Now r and s can be encoded in multiple ways, of which two are common:

  1. r and s are DER encoded as two ASN.1 signed INTEGER types within an ASN.1 SEQUENCE.
  2. r and s are encoded as two statically sized, unsigned integers with the same size as the key size (or order) in octets or bytes.

So the difference in size is just because the values r and s are encoded differently. Of course, you need to know the type of encoding before you can verify the signature.

As r and s are exactly the same independents of the encoding it is relatively simple to convert between the two versions (if you can call anything that requires generation or parsing of DER-encoded ASN.1 structures "simple").

Type 1 has been standardized in ANSI X9.62 and type 2, often called a flat encoding, is commonly used on embedded platforms or smart cards.

r and s are just very likely the same size as n / the key size, but in principle, they could be e.g. a number 3. The chance of that happening is abysmally small. You should, however, not perform any tests on the size of r and s. If either of them is more than 8 bytes smaller then you may start to scratch your head because the chance of that happening is between 1/2^63 and 1/2^64, i.e. extremely unlikely.

So:

  • I am misunderstanding the wiki article.

No, the wiki article assumes the standardized encoding of ANSI X9.62.

  • I am using python-ecdsa incorrectly

No, the python-ecdsa package just uses a different encoding and you are surprised.

  • the bitcoin wiki is incorrect

No, the bitcoin wiki assumed a particular encoding chosen for their protocol.

  • python-ecdsa is not implemented correctly

Definitely not; at least not with regards to the size of the signature.

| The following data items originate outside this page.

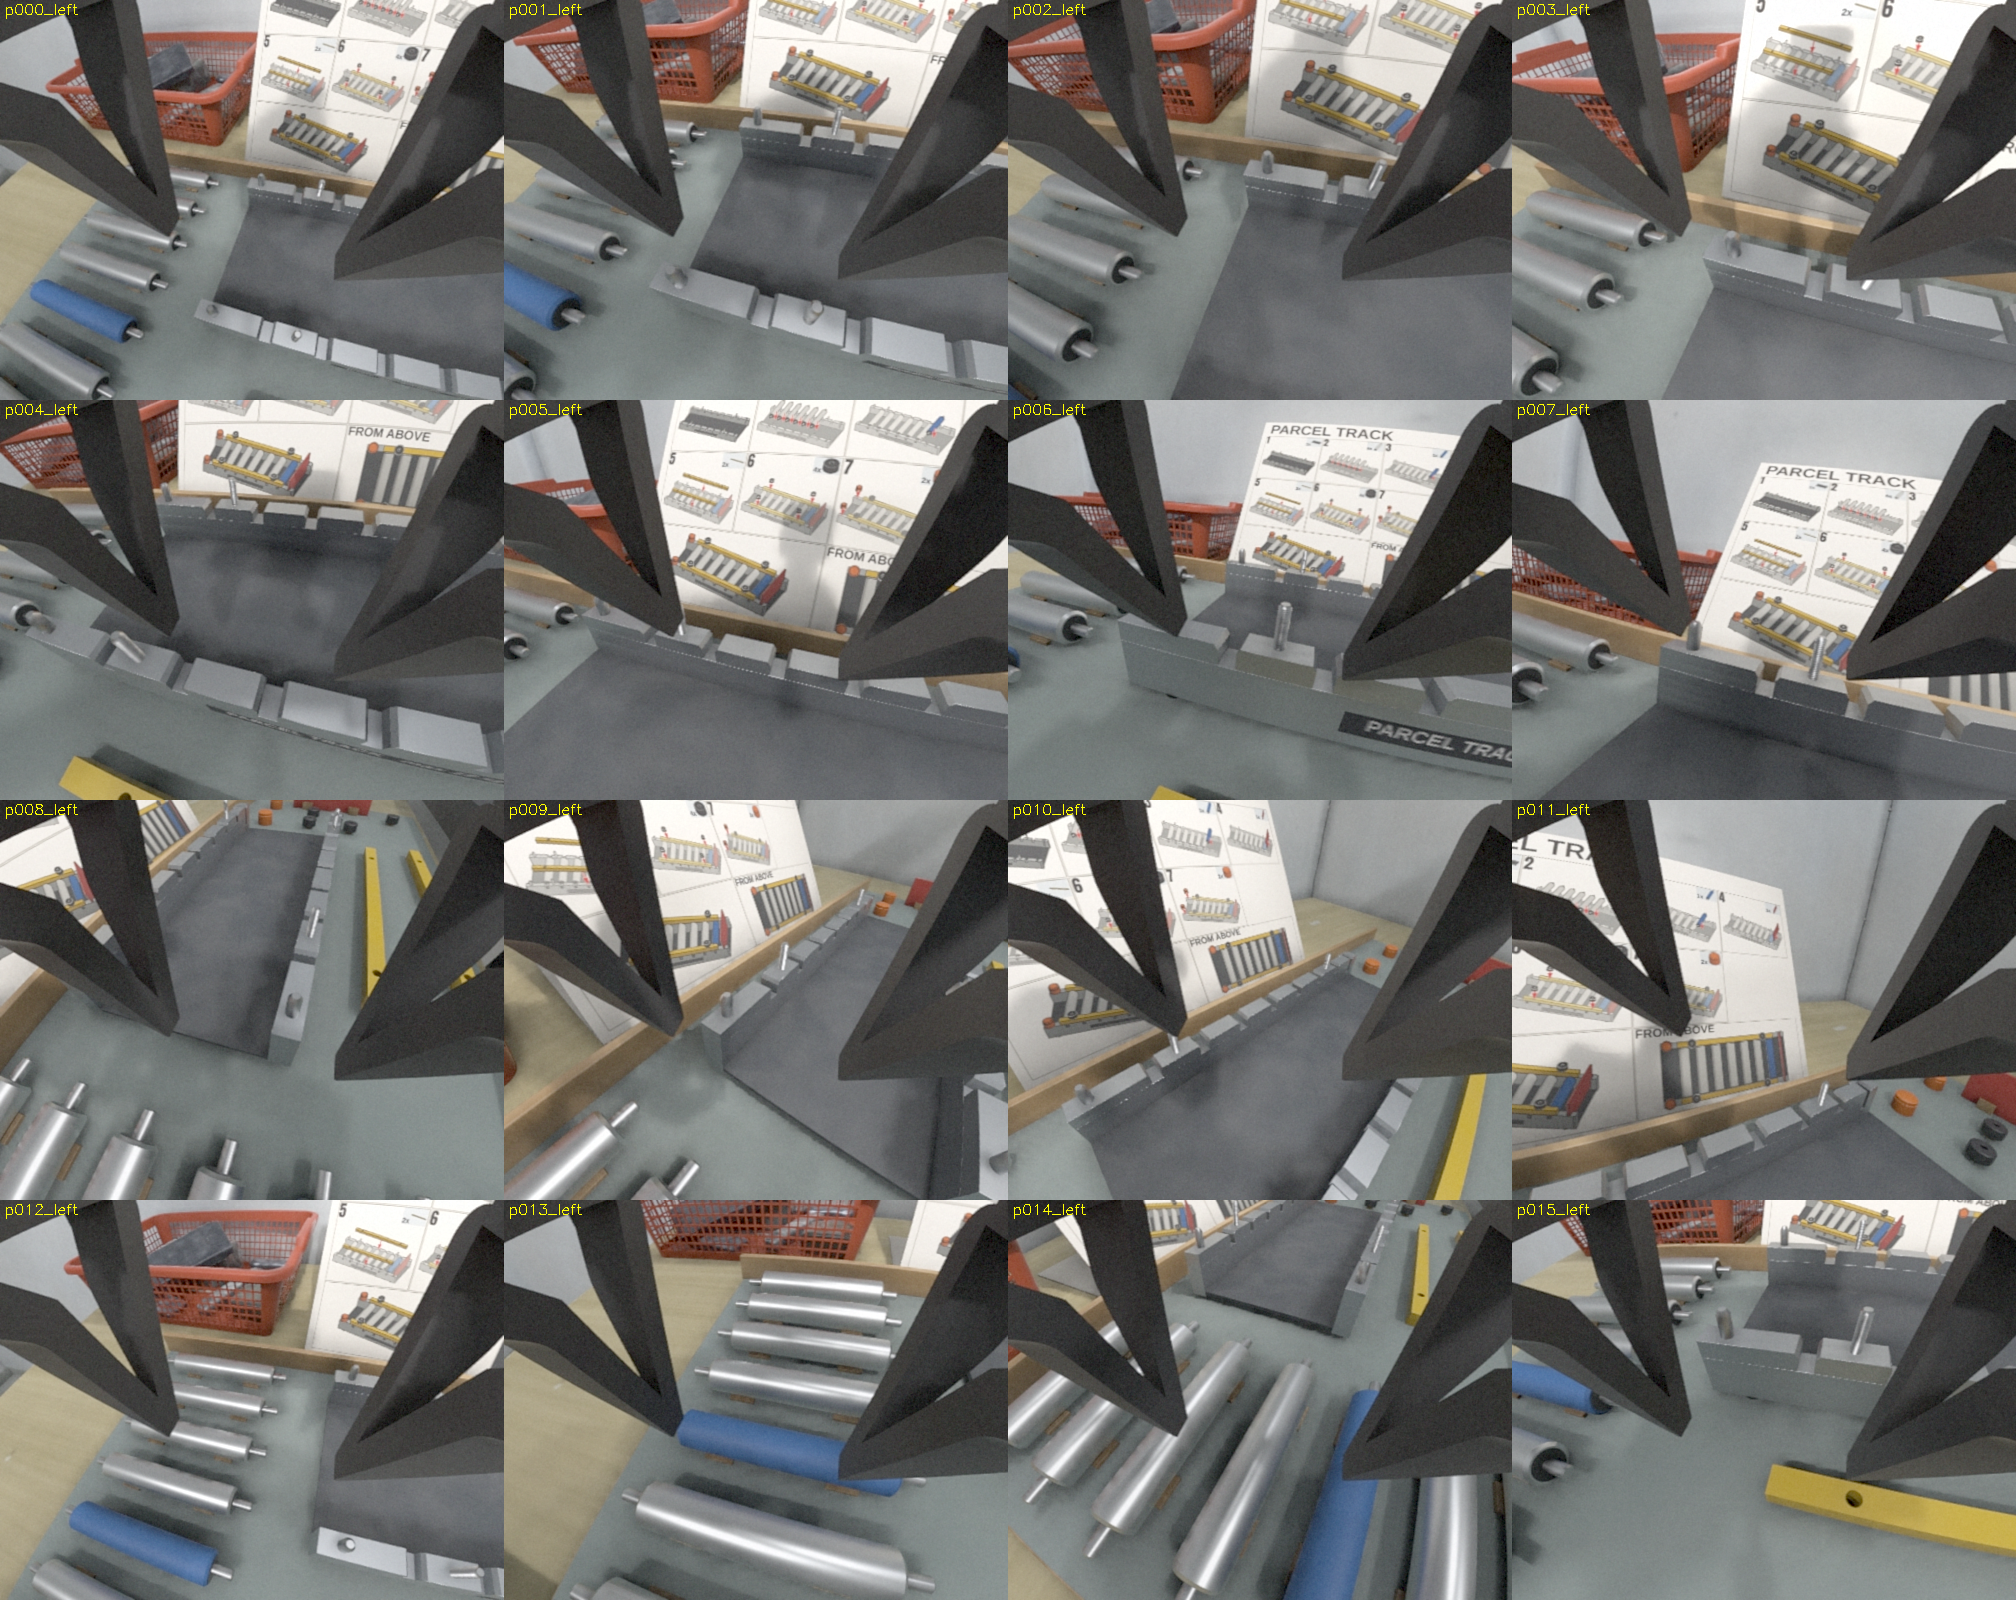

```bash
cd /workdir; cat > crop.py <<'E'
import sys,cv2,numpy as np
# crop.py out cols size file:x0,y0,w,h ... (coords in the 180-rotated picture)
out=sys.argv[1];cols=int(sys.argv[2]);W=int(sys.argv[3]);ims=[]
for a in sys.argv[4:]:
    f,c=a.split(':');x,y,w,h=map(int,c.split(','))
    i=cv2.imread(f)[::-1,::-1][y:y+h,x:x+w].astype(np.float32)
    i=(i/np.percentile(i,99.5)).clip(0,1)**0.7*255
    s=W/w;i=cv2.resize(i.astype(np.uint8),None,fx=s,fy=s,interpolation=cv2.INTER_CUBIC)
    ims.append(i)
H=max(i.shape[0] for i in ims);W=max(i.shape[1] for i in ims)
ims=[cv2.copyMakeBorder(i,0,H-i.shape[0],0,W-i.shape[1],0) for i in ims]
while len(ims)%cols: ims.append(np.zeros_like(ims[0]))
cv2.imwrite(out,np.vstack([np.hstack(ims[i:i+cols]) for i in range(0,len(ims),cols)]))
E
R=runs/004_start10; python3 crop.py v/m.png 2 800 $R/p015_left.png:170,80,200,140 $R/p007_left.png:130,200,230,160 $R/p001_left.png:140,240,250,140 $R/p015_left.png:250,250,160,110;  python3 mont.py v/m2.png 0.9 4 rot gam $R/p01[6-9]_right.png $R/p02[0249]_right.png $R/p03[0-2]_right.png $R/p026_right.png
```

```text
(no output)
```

Now for the implementation details; the following is in the documentation:

There are also multiple ways to represent a signature. The default sk.sign() and vk.verify() methods present it as a short string, for simplicity and minimal overhead. To use a different scheme, use the sk.sign(sigencode=) and vk.verify(sigdecode=) arguments. There are helper functions in the "ecdsa.util" module that can be useful here.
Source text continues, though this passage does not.